По улицам туда и обратно таскали перепуганных, вытащенных из постели старых евреев, на чьей груди болтались картонки с надписью JUDE.
Горели синагоги на Фазаненштрассе и Ораниенбургерштрассе в Берлине, и на Шведенплац в Вене, горели синагога в Лейпциге, в Мюнхене, во Франкфурте и в Штутгарте. Более двухсот синагог сгорело в ту ноябрьскую ночь изысканных концертов.
Allegro assai, довольно весело!
Лотар Хасслер поднес к глазам маленький театральный бинокль, скользнул взглядом по рядам притихшей публики и задержал его на противоположной ложе, где сидела молодая женщина, чье лицо, обрамленное медно-золотистыми волосами, мягко освещали горевшие в четверть накала плафоны. Это была известная в Германии, но выступавшая и в Карнеги-холле Элизабет Мюллер-Вайсберг — меццо-сопрано, супруга того солиста-скрипача, на которого чуть позже переместился круглый зайчик отраженного биноклем света.

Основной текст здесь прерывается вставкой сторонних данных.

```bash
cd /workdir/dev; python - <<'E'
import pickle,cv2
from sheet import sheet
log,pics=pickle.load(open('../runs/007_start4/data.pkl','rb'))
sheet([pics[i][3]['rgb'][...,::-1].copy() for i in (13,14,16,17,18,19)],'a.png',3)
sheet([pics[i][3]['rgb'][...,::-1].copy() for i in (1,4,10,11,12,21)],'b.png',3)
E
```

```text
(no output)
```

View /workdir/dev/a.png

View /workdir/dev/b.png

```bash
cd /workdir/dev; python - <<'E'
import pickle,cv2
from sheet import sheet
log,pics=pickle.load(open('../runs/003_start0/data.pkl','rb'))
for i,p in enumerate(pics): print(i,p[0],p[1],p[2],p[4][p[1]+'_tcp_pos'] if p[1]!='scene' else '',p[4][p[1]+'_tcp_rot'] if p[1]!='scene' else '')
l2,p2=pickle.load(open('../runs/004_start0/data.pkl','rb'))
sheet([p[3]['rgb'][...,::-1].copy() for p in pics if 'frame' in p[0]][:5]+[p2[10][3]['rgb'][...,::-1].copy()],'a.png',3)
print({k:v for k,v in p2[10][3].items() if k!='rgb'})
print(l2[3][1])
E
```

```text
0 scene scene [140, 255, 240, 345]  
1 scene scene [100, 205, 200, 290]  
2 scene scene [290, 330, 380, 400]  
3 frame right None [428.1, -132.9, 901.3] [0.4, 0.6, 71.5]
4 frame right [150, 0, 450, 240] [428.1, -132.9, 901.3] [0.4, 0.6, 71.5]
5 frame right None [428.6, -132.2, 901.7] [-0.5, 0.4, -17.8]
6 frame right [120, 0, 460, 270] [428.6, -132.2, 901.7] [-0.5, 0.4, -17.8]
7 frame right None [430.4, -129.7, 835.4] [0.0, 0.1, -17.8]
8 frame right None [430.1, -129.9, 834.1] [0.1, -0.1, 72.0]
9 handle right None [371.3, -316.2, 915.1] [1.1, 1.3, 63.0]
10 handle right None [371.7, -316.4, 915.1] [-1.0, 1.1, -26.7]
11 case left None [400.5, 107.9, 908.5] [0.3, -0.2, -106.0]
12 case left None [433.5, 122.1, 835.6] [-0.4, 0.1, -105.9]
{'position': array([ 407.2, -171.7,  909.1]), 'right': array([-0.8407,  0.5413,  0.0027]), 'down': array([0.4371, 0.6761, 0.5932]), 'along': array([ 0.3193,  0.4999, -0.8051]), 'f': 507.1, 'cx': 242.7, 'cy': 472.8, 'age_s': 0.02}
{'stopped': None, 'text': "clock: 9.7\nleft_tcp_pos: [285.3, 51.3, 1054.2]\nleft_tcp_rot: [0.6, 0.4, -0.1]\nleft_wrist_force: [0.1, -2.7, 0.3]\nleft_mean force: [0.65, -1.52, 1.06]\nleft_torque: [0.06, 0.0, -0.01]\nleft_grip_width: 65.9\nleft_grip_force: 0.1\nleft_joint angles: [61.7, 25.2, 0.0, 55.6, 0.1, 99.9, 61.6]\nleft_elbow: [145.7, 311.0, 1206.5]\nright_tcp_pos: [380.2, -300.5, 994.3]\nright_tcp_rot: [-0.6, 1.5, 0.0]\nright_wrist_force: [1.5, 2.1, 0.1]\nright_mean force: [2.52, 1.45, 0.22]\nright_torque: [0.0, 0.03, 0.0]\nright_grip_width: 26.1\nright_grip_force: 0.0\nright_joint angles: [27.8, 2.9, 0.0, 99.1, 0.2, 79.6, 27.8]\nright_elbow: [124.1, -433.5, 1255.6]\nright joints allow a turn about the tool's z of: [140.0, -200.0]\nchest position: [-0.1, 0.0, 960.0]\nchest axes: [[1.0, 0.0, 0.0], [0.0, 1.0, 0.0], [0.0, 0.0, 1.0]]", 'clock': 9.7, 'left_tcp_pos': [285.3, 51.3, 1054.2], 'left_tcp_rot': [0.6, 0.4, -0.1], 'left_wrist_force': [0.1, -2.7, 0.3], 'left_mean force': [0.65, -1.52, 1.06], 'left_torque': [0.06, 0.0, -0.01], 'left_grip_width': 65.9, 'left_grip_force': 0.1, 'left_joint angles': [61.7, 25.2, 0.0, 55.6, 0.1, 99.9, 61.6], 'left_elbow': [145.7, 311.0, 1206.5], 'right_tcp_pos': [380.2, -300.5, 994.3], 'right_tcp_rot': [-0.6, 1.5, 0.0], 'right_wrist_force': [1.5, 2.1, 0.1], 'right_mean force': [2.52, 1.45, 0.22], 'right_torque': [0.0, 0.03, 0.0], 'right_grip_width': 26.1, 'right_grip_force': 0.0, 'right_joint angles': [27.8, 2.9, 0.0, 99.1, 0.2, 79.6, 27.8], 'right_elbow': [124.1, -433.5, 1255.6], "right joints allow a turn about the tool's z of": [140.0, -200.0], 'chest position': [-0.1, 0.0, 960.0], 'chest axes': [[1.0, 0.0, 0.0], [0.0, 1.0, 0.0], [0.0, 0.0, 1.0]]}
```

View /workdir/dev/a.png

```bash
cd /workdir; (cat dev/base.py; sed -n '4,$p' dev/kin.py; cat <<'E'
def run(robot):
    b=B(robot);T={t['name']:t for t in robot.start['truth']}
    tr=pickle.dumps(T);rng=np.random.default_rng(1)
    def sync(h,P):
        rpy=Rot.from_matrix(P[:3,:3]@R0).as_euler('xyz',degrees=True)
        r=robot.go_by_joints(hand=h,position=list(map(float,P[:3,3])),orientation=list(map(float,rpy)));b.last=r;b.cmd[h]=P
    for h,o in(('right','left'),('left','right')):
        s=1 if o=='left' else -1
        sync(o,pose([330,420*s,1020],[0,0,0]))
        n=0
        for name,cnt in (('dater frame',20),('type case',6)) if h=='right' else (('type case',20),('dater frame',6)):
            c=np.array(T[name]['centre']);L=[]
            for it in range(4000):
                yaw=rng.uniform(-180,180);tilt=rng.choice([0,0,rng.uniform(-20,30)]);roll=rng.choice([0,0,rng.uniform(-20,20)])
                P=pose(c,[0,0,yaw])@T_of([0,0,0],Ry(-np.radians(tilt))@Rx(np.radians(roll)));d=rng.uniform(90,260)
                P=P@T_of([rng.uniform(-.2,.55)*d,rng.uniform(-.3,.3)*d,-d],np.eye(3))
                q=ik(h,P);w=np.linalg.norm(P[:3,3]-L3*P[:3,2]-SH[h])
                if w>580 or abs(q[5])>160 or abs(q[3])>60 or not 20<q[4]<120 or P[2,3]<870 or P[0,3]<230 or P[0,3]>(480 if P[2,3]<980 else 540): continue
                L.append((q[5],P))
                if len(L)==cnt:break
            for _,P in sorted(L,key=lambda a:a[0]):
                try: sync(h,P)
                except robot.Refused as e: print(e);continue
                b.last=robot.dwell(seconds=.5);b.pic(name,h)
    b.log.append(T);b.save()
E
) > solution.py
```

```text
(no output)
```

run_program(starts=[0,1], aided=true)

Эту знаменитость с мировым именем, члена Прусской академии искусств, офицер рассматривал долго и с любопытством — а тем временем по Гауптштрассе двигалось имровизированное ночное шествие с факелами. Молодчики весело горланили под уханье барабанов:
Auf der Heide blüht ein kleines Blümelein
Ein! Zwei!
Und das heisst E-e-rika…
Heiß von hunderttausend kleinen Bienelein
Ein! Zwei!
Wird umschwärmt Erika.
[23] На углу, как раз перед известным книжным магазином «Меерсон и сыновья», какого-то весельчака осенила идея соорудить костер из книг. Маркс, Гейне, Фрейд, Фейхтвангер, Стефан Цвейг, Томас и Генрих Манны, Бертольт Брехт и Анна Зегерс, Фридрих Вольф, Леонгард Франк и Барух Спиноза, Марсель Пруст, Франц Кафка и Анри Бергсон занялись на славу. Полетел в костер, трепеща корочками обложки, как птица крыльями, томик Эйнштейна с его квантовой структурой света, выбросил рой искр, взметнул пламя.
Ясное дело, Альберт, что эти колбасники, эти пьяницы и босяки понятия не имеют, кто ты такой, но мы-то, мы тебя хорошо знаем. Тебе удалось вовремя улизнуть, и теперь ты, должно быть, с грустью наблюдаешь за происходящим на твоей бывшей родине… а вот нам весело — ведь все на свете относительно, разве это не твои слова? Мы в своем деле твою же еврейскую формулу применяем, Альберт, так что уж извини-подвинься! Наша Энергия, направленная на то, чтобы вас сокрушить, равна Массам, которые нас поддерживают, умноженным на Скорость света, с которой мы завоюем мир, да еще в квадрате. Такие вот дела, дорогой Альберт, и прощай! Пора, наконец, выяснить, кто истинные хозяева Германии: евреи или мы!
Формула E = mc2 угодила аккурат в центр огненной галактики, выбросив сноп веселых искр.
2
Двое из оркестрантов, гобой и валторна, закончили свои партии, собрали ноты, загасили свечи на пультах и тихо покинули сцену — таков ритуал при исполнении «Прощальной» Гайдна.